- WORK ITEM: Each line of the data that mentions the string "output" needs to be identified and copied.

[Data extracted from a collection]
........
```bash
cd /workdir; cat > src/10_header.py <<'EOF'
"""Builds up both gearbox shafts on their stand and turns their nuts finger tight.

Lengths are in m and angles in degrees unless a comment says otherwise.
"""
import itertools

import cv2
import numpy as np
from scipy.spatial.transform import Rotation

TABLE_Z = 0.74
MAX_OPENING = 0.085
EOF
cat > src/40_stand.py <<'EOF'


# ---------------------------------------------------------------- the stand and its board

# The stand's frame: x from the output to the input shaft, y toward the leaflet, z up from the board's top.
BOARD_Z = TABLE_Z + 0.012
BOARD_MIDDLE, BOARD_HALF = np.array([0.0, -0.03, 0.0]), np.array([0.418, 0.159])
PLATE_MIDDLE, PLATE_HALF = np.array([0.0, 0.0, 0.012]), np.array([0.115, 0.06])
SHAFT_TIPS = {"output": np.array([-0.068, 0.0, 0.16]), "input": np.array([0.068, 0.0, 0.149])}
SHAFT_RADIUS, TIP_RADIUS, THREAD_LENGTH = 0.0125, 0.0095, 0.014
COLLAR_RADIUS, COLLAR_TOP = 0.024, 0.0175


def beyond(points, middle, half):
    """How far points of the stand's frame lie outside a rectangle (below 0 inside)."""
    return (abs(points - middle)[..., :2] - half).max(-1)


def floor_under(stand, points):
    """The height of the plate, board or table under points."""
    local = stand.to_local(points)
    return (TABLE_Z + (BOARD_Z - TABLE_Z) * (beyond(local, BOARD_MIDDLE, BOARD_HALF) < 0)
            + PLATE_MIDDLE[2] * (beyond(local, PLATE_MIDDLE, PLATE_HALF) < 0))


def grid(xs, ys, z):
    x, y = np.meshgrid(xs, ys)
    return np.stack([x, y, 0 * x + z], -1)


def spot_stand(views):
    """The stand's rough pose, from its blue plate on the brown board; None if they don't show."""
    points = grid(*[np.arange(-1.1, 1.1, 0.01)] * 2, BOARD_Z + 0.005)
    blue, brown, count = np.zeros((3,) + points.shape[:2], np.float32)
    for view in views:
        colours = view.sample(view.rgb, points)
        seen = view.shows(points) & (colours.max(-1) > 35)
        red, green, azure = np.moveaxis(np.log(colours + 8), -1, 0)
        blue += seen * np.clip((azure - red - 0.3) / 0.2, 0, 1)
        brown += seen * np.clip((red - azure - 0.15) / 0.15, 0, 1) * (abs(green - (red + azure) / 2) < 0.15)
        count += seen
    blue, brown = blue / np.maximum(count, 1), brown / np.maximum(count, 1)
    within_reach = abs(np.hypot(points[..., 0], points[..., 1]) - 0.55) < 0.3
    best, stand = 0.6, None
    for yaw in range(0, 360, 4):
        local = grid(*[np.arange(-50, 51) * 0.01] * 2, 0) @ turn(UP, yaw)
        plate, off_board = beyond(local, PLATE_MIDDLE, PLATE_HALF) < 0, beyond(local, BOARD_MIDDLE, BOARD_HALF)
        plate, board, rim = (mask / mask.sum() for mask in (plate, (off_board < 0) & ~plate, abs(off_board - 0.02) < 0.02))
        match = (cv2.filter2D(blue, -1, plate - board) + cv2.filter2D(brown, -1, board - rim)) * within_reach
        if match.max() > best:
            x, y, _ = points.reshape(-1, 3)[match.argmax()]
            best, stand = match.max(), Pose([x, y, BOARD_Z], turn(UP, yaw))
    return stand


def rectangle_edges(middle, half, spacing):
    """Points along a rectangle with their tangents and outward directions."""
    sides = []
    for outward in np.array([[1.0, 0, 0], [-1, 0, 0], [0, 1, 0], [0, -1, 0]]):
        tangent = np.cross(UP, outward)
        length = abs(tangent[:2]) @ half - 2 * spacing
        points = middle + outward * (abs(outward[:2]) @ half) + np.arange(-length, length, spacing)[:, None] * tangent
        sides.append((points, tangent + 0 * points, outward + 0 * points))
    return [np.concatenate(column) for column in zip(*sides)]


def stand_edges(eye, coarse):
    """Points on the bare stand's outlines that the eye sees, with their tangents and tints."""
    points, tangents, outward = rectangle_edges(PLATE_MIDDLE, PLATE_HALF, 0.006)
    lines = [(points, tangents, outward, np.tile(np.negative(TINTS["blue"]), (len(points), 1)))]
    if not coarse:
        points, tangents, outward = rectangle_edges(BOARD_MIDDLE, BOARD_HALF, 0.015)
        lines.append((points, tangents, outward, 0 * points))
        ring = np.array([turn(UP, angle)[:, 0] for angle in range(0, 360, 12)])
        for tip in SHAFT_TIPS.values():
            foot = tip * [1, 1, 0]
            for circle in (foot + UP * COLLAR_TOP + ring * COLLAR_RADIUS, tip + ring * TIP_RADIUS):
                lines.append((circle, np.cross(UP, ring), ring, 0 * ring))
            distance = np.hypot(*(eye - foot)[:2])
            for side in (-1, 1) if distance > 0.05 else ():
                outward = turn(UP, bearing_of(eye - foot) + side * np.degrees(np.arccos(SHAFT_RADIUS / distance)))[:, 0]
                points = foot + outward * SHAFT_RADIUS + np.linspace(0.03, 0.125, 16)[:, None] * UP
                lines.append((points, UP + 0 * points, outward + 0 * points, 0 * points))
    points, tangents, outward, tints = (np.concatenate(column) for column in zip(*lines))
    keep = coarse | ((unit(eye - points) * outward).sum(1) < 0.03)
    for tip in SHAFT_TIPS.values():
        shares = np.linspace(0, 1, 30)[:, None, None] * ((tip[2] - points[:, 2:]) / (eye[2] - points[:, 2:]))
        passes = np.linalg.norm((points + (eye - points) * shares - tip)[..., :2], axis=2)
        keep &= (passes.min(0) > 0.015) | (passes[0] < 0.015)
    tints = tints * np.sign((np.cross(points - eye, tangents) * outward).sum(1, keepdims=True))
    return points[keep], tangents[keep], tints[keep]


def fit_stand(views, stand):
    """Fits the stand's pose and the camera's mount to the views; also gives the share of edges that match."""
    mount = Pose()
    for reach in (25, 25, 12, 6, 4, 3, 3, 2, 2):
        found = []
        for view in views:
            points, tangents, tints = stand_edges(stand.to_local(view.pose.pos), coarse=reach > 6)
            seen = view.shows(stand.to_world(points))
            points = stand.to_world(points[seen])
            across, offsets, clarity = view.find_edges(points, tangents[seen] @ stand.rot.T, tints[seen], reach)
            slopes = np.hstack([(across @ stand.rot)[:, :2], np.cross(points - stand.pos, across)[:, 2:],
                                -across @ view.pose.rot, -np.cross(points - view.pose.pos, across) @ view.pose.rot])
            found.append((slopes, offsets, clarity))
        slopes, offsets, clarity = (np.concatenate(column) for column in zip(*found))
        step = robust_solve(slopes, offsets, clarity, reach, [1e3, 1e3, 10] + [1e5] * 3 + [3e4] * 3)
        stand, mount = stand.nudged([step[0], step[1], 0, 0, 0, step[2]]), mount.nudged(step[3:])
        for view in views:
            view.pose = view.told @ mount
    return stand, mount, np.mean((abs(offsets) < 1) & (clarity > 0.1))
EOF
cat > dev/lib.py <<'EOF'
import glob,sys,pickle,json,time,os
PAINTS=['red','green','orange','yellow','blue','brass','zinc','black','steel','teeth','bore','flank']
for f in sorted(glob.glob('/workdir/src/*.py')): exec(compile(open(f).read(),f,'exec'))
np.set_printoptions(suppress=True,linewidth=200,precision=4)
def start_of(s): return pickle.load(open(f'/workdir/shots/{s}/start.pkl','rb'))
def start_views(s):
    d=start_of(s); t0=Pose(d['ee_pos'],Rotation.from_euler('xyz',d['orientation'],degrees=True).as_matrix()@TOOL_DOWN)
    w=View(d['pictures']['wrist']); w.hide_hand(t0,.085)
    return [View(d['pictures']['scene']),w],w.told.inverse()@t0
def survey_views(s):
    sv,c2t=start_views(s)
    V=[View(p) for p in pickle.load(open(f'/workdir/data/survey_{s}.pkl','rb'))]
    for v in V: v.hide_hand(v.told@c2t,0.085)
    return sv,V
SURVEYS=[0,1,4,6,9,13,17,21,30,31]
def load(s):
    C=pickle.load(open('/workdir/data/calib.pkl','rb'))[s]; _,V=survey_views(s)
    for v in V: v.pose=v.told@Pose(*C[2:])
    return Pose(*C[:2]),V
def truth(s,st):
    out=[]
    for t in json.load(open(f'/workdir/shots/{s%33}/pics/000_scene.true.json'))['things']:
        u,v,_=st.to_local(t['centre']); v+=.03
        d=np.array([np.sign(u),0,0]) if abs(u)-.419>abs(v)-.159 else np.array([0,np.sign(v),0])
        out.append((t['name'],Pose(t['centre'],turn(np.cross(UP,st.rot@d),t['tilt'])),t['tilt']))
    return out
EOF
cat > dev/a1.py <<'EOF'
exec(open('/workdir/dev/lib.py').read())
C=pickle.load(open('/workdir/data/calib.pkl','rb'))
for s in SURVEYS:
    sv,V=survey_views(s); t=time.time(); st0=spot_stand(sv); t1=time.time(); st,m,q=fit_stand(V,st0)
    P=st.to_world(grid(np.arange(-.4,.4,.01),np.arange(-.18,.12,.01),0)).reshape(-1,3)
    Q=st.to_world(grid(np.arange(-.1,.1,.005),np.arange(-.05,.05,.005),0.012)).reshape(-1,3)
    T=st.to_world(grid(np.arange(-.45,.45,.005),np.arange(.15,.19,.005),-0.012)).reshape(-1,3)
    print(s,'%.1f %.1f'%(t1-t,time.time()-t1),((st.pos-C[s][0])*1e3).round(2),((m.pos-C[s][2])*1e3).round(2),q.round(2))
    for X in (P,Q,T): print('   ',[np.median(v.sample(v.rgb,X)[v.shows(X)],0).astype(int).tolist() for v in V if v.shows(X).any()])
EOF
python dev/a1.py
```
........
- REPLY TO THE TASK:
# The stand's frame: x from the output to the input shaft, y toward the leaflet, z up from the board's top.
SHAFT_TIPS = {"output": np.array([-0.068, 0.0, 0.16]), "input": np.array([0.068, 0.0, 0.149])}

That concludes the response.